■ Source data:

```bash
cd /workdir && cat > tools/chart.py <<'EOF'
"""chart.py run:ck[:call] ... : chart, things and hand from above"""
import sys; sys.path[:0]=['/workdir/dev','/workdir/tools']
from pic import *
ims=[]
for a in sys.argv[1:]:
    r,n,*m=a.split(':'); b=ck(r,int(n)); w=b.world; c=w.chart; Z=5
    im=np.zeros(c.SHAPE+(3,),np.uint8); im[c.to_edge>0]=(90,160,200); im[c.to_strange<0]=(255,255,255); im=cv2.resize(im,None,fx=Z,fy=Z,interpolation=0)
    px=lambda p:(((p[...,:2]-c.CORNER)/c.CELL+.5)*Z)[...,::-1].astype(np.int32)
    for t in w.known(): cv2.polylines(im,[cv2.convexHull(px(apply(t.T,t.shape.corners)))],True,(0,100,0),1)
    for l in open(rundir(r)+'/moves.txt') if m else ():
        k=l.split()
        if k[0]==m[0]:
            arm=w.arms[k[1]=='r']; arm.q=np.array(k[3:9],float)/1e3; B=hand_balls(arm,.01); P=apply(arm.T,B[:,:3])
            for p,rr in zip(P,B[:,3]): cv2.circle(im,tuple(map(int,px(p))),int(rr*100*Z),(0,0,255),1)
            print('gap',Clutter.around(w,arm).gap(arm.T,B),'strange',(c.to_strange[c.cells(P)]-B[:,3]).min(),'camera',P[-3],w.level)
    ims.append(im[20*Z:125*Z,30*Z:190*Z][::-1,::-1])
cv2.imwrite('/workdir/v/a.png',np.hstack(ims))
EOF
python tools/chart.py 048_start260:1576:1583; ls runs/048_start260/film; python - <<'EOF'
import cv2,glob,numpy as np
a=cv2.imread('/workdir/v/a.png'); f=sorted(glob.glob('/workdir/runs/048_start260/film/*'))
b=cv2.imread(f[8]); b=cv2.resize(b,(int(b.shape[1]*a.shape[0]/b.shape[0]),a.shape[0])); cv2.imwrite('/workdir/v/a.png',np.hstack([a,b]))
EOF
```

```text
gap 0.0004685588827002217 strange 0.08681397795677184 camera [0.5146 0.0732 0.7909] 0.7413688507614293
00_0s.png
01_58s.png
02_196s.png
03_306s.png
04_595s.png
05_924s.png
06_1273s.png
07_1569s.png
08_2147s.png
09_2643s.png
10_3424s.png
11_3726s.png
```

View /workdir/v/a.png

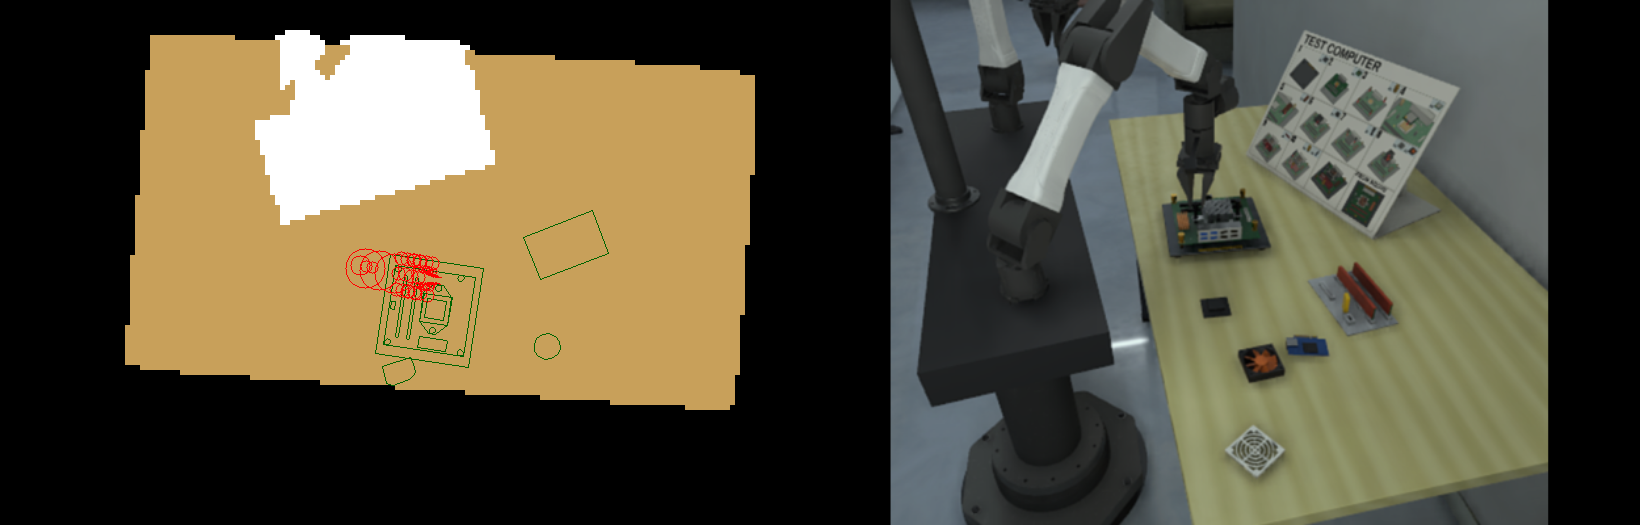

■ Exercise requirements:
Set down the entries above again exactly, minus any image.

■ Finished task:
```bash
cd /workdir && cat > tools/chart.py <<'EOF'
"""chart.py run:ck[:call] ... : chart, things and hand from above"""
import sys; sys.path[:0]=['/workdir/dev','/workdir/tools']
from pic import *
ims=[]
for a in sys.argv[1:]:
    r,n,*m=a.split(':'); b=ck(r,int(n)); w=b.world; c=w.chart; Z=5
    im=np.zeros(c.SHAPE+(3,),np.uint8); im[c.to_edge>0]=(90,160,200); im[c.to_strange<0]=(255,255,255); im=cv2.resize(im,None,fx=Z,fy=Z,interpolation=0)
    px=lambda p:(((p[...,:2]-c.CORNER)/c.CELL+.5)*Z)[...,::-1].astype(np.int32)
    for t in w.known(): cv2.polylines(im,[cv2.convexHull(px(apply(t.T,t.shape.corners)))],True,(0,100,0),1)
    for l in open(rundir(r)+'/moves.txt') if m else ():
        k=l.split()
        if k[0]==m[0]:
            arm=w.arms[k[1]=='r']; arm.q=np.array(k[3:9],float)/1e3; B=hand_balls(arm,.01); P=apply(arm.T,B[:,:3])
            for p,rr in zip(P,B[:,3]): cv2.circle(im,tuple(map(int,px(p))),int(rr*100*Z),(0,0,255),1)
            print('gap',Clutter.around(w,arm).gap(arm.T,B),'strange',(c.to_strange[c.cells(P)]-B[:,3]).min(),'camera',P[-3],w.level)
    ims.append(im[20*Z:125*Z,30*Z:190*Z][::-1,::-1])
cv2.imwrite('/workdir/v/a.png',np.hstack(ims))
EOF
python tools/chart.py 048_start260:1576:1583; ls runs/048_start260/film; python - <<'EOF'
import cv2,glob,numpy as np
a=cv2.imread('/workdir/v/a.png'); f=sorted(glob.glob('/workdir/runs/048_start260/film/*'))
b=cv2.imread(f[8]); b=cv2.resize(b,(int(b.shape[1]*a.shape[0]/b.shape[0]),a.shape[0])); cv2.imwrite('/workdir/v/a.png',np.hstack([a,b]))
EOF
```

```text
gap 0.0004685588827002217 strange 0.08681397795677184 camera [0.5146 0.0732 0.7909] 0.7413688507614293
00_0s.png
01_58s.png
02_196s.png
03_306s.png
04_595s.png
05_924s.png
06_1273s.png
07_1569s.png
08_2147s.png
09_2643s.png
10_3424s.png
11_3726s.png
```

View /workdir/v/a.png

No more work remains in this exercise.